XVI – Un revenant
‘Mais
savoir donner
Donner sans reprendre, ne rien faire qu’apprendre
Donner sans reprendre, ne rien faire qu’apprendre
Apprendre
à aimer
Aimer
sans attendre, aimer à tout prendre
Apprendre
à sourire
Rien
que pour le geste, sans vouloir le reste
Et
apprendre à vivre
Et s’en
aller’
Florent
Pagny et Pascal Obispo, ‘Savoir aimer’
1 – La main donnée
Et
voilà ! Myalis Elvie Masako Landers est née. Quand mon père m’appelle pour
me dire de les rejoindre après cinq heures de travail et d’accouchement, j’en reviens
pas du choix des prénoms :
‘Mais pourquoi pas Oksana ?’
‘C’est pas joli.’
‘Mais moi, j’aimais bien.’
‘Ecoute, c’est pas toi qui décides,’ dit-il sèchement.
Je
me doute bien qu’il est stressé à cause de l’accouchement mais j’apprécie moyen.
‘Oh, ça va, hein ! Tu vas pas me crier dessus
pour ça.’
‘Mais je ne te crie pas dessus !’
‘Ouais, ouais, c’est ça.’
J’entends
bien que Paul allait répliquer quelque chose puis il se ravise, comme s’il
devait prendre sur lui-même pour réussir à me parler – moi, son autre fille
qu’il ne considère pas tout à fait comme sa fille.
‘Je préfère Masako. Ce n’est que le troisième prénom
de toute façon.’
Son
ton est toujours aussi sec mais la voix se veut posée, calme.

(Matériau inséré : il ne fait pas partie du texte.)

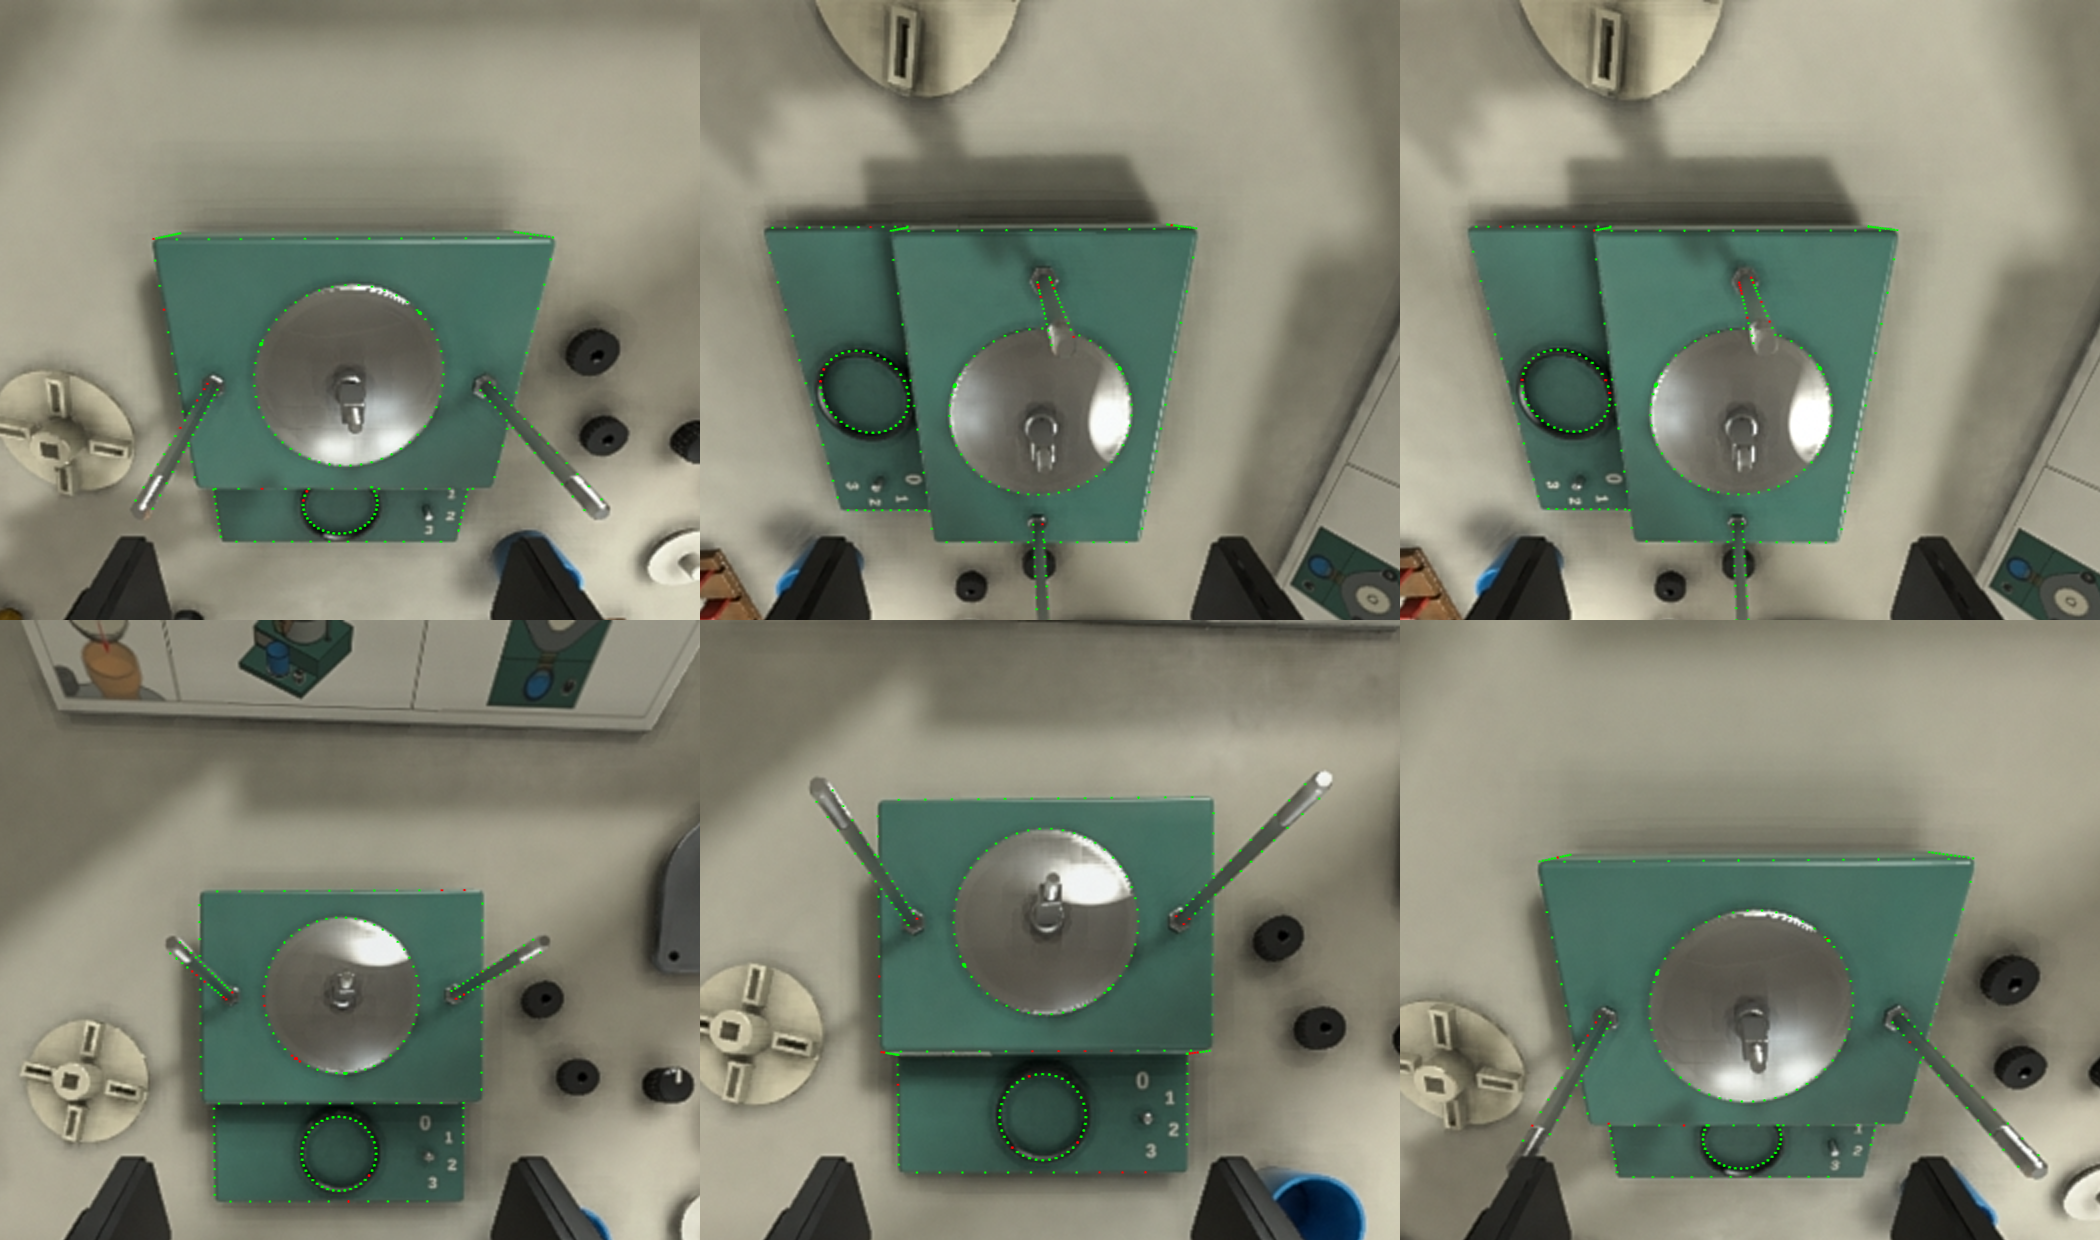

J’ai envie de lui
rétorquer autre chose ; au fond, ma colère envers mon père, je n’arrive
pas – n’arriverai peut-être jamais à la ravaler entièrement ; c’est comme
un mauvais réflexe.
‘Mais… bon, Okay. Ça veut dire quoi déjà ?’
‘Certitude en japonais.’
Les
autres prénoms aussi ont une signification spéciale : Elvie est une
déformation d’Elvire, qui vient du germanique « adal », noble, et
« wart », gardien. Myalis, mêmes complications : Amy a cherché
quelque chose qui ressemblait à Maëlig, un prénom breton qui veut dire « princesse ».
‘Très recherché tout ça.’
C’est
ce que sort Lidja quand j’arrive, après les explications d’Amy – elle reste un
peu à l’écart, alors qu’Olli n’a pas hésité à prendre Myalis dans ses bras,
avant de la repasser à mon père pour « prendre la petite famille en photo ».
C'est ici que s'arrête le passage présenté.